Many of Nour Hammour’s items, like its Luxurious Robe Coat and Decadent Shearling Pullover, may very well be mistaken for furs. Like fur, the fabric “offers the same warmth and visual richness, but within a very different sourcing framework,” the founders wrote. “That texture carries a kind of quiet visual confidence that resonates right now. It feels indulgent yet grounding, statement-making yet practical. Women are drawn to that balance.”

The RealReal has additionally witnessed the Nour Hammour obsession: searches for the model have been up 207% year-over-year in 2025. Taylor Barnett, writer of the Substack “Driving Shoes,” which focuses on secondhand luxurious, mentioned that her affiliate hyperlinks to Nour Hammour merchandise have pushed the second highest conversion of any model after The RealReal, with one reader spending $4,500 on the label. “They have a timeless appeal,” Barnett mentioned, “but not in a way that feels like something I could just buy vintage.”
Reflecting on their success, Hammour and Webb wrote: “People are buying fewer things, but they’re buying better things, and outerwear is one of the few categories where that shift is very visible. A coat isn’t a trend piece; it’s something you live in.”

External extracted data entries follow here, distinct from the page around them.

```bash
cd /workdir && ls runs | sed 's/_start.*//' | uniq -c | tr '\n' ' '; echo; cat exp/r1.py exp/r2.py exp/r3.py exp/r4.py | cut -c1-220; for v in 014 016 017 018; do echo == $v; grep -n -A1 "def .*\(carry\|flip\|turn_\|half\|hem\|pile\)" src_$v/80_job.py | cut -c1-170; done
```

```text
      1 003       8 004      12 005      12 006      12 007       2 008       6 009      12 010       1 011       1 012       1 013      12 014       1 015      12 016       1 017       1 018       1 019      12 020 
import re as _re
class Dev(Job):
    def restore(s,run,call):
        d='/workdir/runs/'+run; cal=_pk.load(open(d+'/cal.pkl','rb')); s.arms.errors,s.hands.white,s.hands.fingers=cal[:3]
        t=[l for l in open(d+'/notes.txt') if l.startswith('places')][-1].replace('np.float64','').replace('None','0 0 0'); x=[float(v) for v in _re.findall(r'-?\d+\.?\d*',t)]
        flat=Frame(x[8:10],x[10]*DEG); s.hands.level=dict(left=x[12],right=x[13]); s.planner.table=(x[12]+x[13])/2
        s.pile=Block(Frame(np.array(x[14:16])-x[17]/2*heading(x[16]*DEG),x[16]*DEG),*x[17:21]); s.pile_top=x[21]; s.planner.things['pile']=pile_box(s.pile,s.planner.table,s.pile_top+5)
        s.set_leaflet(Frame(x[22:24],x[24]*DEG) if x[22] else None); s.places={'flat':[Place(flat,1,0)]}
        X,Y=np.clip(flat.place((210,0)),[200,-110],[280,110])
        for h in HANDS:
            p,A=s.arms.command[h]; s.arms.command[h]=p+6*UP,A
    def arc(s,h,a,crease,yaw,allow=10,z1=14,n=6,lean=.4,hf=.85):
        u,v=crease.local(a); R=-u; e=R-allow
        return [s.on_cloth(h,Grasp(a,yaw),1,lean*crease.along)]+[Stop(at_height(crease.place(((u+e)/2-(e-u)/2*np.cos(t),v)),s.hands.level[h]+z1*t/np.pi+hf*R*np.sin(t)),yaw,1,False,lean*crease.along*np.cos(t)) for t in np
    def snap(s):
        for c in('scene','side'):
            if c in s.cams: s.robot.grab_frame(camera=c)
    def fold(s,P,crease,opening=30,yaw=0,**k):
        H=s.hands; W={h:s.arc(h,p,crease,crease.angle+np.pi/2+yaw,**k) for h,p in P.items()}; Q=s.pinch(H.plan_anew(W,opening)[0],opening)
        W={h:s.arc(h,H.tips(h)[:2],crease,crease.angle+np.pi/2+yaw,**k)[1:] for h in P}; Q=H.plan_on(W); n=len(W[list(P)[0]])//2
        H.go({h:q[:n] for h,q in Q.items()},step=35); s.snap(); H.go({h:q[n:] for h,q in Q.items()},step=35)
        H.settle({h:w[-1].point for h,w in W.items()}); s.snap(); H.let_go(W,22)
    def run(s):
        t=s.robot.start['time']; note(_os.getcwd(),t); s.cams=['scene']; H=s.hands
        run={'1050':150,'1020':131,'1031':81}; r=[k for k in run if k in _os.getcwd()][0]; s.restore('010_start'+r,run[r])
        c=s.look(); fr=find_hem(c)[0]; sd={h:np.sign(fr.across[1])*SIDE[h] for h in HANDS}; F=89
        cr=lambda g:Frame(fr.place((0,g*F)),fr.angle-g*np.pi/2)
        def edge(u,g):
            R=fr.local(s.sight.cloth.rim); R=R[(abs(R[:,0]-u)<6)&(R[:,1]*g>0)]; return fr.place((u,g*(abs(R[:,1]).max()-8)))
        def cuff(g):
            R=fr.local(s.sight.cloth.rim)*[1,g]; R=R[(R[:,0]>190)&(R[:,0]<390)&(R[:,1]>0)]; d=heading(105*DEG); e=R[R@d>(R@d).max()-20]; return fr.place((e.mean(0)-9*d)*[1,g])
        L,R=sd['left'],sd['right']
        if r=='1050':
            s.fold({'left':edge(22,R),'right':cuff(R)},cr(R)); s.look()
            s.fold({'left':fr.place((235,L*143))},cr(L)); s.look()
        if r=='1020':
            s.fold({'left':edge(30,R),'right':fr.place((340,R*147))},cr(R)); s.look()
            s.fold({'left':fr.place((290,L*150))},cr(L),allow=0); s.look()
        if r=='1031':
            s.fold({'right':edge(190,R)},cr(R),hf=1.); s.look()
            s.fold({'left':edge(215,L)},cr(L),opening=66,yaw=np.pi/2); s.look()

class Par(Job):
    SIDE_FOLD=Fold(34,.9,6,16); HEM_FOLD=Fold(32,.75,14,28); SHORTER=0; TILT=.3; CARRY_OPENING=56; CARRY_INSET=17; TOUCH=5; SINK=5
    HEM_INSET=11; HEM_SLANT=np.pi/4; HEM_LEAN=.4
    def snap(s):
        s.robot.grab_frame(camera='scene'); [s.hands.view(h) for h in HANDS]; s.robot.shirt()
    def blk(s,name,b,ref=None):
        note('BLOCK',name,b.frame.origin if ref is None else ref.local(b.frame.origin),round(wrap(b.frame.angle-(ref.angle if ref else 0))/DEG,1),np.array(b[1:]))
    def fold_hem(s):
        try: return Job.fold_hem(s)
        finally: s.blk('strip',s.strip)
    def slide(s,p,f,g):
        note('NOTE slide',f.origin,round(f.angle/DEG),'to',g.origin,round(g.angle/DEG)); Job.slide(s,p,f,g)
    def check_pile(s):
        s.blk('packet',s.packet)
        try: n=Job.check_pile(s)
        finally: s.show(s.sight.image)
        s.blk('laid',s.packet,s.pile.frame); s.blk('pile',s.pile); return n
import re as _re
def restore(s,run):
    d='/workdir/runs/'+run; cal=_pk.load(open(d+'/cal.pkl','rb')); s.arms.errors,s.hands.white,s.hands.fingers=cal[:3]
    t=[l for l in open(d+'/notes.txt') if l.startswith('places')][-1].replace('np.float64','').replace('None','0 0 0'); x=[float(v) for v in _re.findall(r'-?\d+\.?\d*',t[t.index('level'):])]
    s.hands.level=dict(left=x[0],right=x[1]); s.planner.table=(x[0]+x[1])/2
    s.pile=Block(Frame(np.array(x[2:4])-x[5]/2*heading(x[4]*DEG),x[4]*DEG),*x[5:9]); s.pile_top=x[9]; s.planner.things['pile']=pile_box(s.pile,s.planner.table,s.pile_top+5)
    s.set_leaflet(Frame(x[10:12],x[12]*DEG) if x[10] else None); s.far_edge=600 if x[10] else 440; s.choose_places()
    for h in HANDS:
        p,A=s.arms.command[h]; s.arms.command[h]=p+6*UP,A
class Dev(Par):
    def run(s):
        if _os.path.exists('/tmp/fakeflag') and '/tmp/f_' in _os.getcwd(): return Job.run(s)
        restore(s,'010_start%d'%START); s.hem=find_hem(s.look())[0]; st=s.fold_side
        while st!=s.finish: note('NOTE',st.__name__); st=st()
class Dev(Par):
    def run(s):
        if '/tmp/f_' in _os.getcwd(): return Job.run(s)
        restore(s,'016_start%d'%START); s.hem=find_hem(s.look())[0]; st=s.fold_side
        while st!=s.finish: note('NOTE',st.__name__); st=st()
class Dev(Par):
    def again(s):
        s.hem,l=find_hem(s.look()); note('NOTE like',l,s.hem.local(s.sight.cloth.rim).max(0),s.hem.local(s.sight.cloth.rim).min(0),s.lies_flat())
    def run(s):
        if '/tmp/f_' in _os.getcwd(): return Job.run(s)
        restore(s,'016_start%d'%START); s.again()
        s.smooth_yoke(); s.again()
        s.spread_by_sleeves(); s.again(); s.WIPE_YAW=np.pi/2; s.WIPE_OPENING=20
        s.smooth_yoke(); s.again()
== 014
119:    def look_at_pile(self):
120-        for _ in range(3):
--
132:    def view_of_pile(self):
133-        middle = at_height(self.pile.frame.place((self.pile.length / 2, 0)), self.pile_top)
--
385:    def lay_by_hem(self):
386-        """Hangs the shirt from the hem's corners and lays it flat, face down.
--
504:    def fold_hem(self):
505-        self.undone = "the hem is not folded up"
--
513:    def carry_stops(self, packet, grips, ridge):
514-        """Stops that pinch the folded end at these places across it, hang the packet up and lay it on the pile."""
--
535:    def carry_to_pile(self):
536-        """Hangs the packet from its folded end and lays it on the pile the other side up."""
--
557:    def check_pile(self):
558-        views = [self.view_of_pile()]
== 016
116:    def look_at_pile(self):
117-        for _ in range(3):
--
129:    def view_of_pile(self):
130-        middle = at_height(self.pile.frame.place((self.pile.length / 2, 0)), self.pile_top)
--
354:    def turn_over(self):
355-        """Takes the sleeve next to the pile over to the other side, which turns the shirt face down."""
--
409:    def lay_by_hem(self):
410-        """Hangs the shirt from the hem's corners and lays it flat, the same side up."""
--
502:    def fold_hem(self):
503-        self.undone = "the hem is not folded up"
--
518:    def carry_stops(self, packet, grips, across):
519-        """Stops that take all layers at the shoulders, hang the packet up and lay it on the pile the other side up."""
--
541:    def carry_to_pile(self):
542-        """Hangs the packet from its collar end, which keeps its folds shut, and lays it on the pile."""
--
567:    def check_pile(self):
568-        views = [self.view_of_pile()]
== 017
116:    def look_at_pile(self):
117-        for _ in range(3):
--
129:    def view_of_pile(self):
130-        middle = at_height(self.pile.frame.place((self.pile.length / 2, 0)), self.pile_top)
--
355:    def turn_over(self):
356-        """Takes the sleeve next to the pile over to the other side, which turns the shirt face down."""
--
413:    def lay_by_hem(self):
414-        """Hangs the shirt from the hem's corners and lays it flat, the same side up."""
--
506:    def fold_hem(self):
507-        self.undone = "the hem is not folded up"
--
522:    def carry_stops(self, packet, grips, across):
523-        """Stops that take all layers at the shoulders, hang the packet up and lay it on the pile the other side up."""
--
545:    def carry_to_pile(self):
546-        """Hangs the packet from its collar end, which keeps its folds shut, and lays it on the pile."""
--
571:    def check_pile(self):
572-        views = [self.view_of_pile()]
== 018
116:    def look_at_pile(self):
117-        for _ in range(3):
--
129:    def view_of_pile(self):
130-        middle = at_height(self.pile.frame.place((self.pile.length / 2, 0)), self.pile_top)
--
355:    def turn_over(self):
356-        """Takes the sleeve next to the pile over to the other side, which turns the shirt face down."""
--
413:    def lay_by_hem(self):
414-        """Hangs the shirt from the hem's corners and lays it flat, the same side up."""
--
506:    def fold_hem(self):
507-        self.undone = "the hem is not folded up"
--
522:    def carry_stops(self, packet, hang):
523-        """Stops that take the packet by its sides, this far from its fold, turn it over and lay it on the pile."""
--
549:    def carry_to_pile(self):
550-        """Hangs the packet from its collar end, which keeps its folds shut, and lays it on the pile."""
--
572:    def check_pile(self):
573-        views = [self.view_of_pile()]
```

Of course, a lady shopping for fewer and higher doesn’t have to purchase a fur coat – she may choose a classic cashmere or wool as a substitute. So why is she reaching for such extravagance? Naiman mentioned that fur extra broadly factors to a confluence of politics and private model. “The elephant in the room is that there’s a [President Donald] Trump of it all – a sort of political moment where blinginess and things that are considered front-leading fashion-wise – we’re through with quiet luxury, and then we’re also back into personal style.” Unlike a designer piece which may be immediately recognizable, furs range. “Our individuality, and our hyper focus on wanting to look individual and have an individual signature – it’s like, fur is an immediate signature style.”
The shopper curiosity is in distinction to broader traits within the style trade, which has grown more and more unfriendly to fur. Last yr, after each Condé Nast and Hearst banned fur, the Council of Fashion Designers of America, introduced that it could now not allow using animal fur in collections proven on the official New York Fashion Week calendar.

These strikes got here in response to strain from anti-fur teams. For a number of months in 2025, activists from the Coalition to Abolish the Fur Trade (CAFT) camped outdoors of the homes of varied Condé Nast editors’ houses, and protested on the New York retail outpost of American Girl, which is owned by Mattel, whose board members embody Condé CEO Roger Lynch.
CAFT’s government director, Suzie Stork, mentioned that the group chooses its targets primarily based not on their prolific use of fur, however on their visibility. “Traditionally, with CAFT, our campaigns have focused on individual luxury brand designers,” Stork mentioned. “Maybe in the last year, we started shifting our attention to, I would call them, broader cultural institutions, like Fashion Week, fashion publications – this is where the trends are born or reborn.”
Looking on the efforts of CAFT and different organizations like PETA, the anti-fur motion largely seems to have been successful. “What we hear is that pelt prices are down,” mentioned Stork. “Sales have slowed significantly.” Stork advocates for using plant-derived supplies like BioFluff and Fevvers, which emulate the look of fur or feathers with out harming animals.
Yet in some way customers have discovered a manner across the stigma, by convincing themselves that they’ve made a extra moral selection. In style – or extra importantly, in procuring – we are going to seize on something that provides a purchase order a way of function. “Look good, feel good” isn’t simply about the caress of a fuzzy creature’s conceal beneath your hand; it’s about the emotional carry that comes with making a naughty buy. Giving our acquisition of an indulgence the gloss of idealism makes the acquisition go down way more simply. Purr.